Demain, il y aura aussi des mineurs sans papiers expulsés parce que l’État français considère que des tests osseux, à la fois complètement erronés (quand ton poignet a trente ans et ton coude seize ans, on fait la moyenne des deux pour fixer ton âge) et eugéniques sont plus valides que des papiers de ton pays d’origine .
Faire disparaître les gens en les déplaçant. On a des gouvernements magiciens. Rendre la vie invivable. Un combat qui en mobilise des forces, pour le coup !
A Calais, à Paris ou à Lyon, les pouvoirs publics se déchargent de leurs prérogatives sur les associations ; des associations qui ont des moyens matériels et humains effectivement limités face au dénuement de tous ces gens.
On a refusé un hébergement d’urgence à plusieurs milliers de personne à Lyon, l’année passée, par le 115… pas de place pour vous.
Et puis on a fermé un centre d’hébergement à la Croix-Rousse parce que le bâtiment était bien plus propice pour un hôtel de luxe.
Il y a quelques semaines, pour la venue de Macron, on a expulsé des camps de Roms parce que vraiment, c’est pas très bon pour l’image de la ville.
Aujourd’hui, 10 Novembre 2017, un jour vraiment comme tous les autres.
Des associations d’aide aux personnes mal logées et aux migrants, il y en a. de nombreuses même.
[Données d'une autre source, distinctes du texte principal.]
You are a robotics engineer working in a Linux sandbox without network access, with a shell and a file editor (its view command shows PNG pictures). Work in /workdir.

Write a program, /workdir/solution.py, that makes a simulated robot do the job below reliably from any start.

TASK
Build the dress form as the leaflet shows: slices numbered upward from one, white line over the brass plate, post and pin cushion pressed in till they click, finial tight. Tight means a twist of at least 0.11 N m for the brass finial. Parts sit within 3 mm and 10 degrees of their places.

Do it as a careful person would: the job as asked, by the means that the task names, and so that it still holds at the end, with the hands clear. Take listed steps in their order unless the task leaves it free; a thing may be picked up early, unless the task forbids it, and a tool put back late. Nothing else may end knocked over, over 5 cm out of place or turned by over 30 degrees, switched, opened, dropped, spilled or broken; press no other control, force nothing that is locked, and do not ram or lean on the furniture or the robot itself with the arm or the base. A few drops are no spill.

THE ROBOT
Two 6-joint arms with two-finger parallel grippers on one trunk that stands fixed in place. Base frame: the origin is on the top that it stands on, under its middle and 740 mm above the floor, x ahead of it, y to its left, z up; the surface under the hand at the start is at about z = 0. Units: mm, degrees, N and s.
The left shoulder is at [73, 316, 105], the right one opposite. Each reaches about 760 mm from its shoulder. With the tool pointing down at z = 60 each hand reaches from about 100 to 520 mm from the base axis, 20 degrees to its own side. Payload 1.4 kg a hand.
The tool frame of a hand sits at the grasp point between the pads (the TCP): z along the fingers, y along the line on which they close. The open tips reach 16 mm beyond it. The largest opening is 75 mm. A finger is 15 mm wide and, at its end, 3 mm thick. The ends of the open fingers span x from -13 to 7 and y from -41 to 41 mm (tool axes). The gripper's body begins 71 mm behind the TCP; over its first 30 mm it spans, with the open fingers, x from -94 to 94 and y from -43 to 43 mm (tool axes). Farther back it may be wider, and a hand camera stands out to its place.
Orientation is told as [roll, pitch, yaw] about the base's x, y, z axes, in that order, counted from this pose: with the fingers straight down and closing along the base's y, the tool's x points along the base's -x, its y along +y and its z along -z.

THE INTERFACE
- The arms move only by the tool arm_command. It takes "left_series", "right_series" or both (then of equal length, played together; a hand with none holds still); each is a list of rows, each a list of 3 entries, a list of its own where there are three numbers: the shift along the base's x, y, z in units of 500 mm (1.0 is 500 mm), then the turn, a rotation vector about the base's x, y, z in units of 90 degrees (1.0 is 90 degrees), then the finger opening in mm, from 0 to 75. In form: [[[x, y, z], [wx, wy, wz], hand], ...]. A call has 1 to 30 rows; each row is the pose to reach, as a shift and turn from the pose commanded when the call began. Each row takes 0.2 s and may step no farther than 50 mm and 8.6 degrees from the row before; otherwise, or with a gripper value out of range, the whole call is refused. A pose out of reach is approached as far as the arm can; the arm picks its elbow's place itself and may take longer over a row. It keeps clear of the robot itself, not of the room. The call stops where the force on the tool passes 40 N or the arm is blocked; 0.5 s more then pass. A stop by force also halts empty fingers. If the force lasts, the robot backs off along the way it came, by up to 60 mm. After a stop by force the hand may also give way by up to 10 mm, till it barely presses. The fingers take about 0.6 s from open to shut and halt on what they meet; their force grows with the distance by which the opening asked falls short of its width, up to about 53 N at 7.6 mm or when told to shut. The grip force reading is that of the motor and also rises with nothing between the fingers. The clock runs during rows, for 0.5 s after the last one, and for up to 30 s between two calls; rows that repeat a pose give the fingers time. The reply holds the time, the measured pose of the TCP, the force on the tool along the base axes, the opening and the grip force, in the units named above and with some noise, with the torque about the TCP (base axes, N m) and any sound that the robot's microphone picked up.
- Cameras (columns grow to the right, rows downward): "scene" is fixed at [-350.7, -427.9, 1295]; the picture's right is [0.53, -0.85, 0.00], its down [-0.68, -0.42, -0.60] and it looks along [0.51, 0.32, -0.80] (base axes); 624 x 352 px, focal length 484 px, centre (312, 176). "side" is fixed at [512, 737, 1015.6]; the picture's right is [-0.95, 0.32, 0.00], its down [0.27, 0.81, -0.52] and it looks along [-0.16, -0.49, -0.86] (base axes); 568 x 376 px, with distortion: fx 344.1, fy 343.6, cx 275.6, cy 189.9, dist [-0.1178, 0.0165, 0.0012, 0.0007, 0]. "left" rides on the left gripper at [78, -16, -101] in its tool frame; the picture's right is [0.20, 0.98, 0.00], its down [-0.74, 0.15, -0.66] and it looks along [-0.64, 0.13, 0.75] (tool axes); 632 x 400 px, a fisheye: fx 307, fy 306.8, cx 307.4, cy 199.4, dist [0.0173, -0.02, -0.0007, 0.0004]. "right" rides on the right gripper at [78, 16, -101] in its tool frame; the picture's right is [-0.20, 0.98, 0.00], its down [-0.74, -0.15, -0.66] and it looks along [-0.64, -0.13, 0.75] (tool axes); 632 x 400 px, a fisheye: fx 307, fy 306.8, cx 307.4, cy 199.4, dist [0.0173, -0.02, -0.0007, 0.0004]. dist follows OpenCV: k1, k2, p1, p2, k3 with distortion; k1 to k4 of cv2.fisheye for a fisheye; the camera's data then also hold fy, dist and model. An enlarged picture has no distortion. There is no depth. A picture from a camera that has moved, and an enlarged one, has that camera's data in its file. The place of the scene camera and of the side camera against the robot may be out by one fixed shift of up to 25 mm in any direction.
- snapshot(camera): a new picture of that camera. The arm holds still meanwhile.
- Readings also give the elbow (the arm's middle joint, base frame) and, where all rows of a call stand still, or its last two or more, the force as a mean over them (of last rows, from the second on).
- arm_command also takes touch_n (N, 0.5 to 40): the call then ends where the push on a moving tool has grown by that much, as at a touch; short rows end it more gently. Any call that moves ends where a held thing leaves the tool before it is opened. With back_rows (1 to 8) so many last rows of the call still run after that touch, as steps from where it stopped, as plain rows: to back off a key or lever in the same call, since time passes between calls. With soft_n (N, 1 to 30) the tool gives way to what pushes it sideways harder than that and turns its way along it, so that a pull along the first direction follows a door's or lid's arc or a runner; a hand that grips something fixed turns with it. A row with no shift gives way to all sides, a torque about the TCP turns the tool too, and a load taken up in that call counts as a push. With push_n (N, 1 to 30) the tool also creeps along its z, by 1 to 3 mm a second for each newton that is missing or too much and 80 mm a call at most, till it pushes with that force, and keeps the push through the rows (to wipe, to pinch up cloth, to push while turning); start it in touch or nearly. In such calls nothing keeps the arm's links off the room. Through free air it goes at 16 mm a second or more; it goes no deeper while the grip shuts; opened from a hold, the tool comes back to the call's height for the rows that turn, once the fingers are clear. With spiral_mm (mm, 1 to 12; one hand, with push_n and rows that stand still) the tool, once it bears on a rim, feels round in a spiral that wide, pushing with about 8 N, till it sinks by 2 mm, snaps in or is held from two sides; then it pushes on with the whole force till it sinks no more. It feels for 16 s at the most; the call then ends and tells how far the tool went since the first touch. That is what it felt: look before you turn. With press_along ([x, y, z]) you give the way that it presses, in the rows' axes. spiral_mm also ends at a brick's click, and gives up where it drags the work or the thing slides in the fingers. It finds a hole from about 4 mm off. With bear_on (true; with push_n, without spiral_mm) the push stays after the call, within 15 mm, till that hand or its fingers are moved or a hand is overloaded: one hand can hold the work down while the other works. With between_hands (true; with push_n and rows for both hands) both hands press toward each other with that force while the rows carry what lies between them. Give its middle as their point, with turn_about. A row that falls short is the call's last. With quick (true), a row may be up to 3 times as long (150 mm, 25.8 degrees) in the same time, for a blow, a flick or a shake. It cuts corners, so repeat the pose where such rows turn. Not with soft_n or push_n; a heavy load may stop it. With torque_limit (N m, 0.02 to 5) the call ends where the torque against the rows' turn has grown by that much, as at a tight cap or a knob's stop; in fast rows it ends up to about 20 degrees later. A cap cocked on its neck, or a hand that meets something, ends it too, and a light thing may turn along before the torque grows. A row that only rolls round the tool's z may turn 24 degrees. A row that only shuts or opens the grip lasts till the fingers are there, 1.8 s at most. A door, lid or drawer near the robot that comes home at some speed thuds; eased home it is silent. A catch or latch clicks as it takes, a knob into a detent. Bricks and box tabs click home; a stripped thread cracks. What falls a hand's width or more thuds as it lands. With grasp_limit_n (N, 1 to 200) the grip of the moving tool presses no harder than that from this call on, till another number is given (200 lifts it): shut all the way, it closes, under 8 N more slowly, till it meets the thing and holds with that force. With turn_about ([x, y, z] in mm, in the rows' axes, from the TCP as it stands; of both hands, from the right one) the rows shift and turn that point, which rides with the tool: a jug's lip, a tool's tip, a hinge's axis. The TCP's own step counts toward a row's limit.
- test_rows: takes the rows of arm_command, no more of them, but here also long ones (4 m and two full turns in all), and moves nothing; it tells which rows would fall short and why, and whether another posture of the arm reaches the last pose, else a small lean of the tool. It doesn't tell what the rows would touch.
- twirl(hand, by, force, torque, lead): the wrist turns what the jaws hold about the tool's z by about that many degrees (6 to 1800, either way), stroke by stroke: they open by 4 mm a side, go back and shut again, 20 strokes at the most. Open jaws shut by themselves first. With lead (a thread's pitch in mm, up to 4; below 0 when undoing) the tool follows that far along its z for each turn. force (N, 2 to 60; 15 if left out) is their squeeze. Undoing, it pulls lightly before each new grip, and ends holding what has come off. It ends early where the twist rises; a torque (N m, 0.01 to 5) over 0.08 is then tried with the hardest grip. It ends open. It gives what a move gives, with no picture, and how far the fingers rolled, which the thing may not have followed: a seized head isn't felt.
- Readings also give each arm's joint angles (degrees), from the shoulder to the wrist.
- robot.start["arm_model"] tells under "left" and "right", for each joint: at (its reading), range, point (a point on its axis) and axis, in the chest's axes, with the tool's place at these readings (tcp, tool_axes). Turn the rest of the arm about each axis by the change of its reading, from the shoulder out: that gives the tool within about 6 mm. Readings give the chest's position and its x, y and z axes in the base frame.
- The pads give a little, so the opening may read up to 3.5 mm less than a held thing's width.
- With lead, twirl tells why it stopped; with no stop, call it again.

Et elles bossent, et elles ont des victoires : sur des cas individuels souvent -ou des groupes, parfois. Elles font tout un boulot juridique, d’aide matérielle ; leurs bénévoles donnent de leur temps, de leur énergie.
Mais il y a un problème. Il n’y a pas de mobilisation collective suffisante sur le sujet. L’apathie, le silence et l’indifférence règnent.
J’ai l’impression que la lutte contre la chasse aux migrants est toujours reléguée à l’arrière plans de nos luttes. Je me demande pourquoi, alors que cela faisait apparemment une semaine que les grillages se montaient, très peu de personnes étaient au courant de ce qui se passait.
Il me semble anormal que la lutte incombe à quelques associations, complètement débordées, ou même à la bonne volonté de quelques voisin.es. Parce qu’à Part Dieu, par exemple, c’était le cas dans les premières semaines : quelques-un.es, qui ne connaissaient pas forcément le milieu militant et associatif se sont occupé.es, de donner une aide matérielle de premier soin (brosses à dents, savons, etc..) aux quelques dizaines de mineur.es sans papiers qui étaient là au début (certain.es ont depuis étés pris en charge, notamment des mineurs). Même chose pour le collectif Agir Migrant, qui surveille seul si les flics ne délogent pas les migrants des archives départementales (Sans Souci), en faisant des rondes régulières, par exemple. Même toutes les opérations de relogement -squats- sont menés par des personnes qui doivent aussi s’épuiser.
Trop d’attaques du gouvernement dans toutes les sphères de la vie publique. Trop de luttes à mener. Et cela se comprend. On est nombreux à être dans la galère. Et à donner de son temps dans les luttes. Mais cela ne m’empêche pas de penser qu’il est dommage de fermer un peu les yeux sur ce qui ne touche pas directement nos intérêts. Parce qu’au fond, à qui le tour ?
Pourquoi est-ce que les manifestations en soutien aux migrants et aux mal logés ramènent toujours aussi peu de monde ?
Et pourquoi pas remettre cette question au centre des luttes ?
Parce qu’aucun.e de nous ne vit plus concrètement l’État policier et répressif que ces personnes.
Parce que la France et ses habitants-citoyens-avec un toit sur la tête sont objectivement privilégiés. Mais que ce qui arrive aux autres, pourrait nous arriver un jour.
Parce que notre confort vient directement de l’exploitation mondialisée par la division internationale du travail, des politiques guerrières et impérialistes de nos gouvernants -ventes d’armes, opérations armées, etc.
A Lyon, ce serait super qu’on arrive à mieux se coordonner entre les différentes associations d’aide aux migrant.es et mal logé.es (RESF, collectif jamais sans toit, collectif des étudiants sans papier, Agir Migrants, MRAP, milieu squat, ...) pour qu’on puisse construire un rapport de force contre les pouvoirs publics.
Pour qu’on fasse éclater l’omerta. Éclater nos privilèges.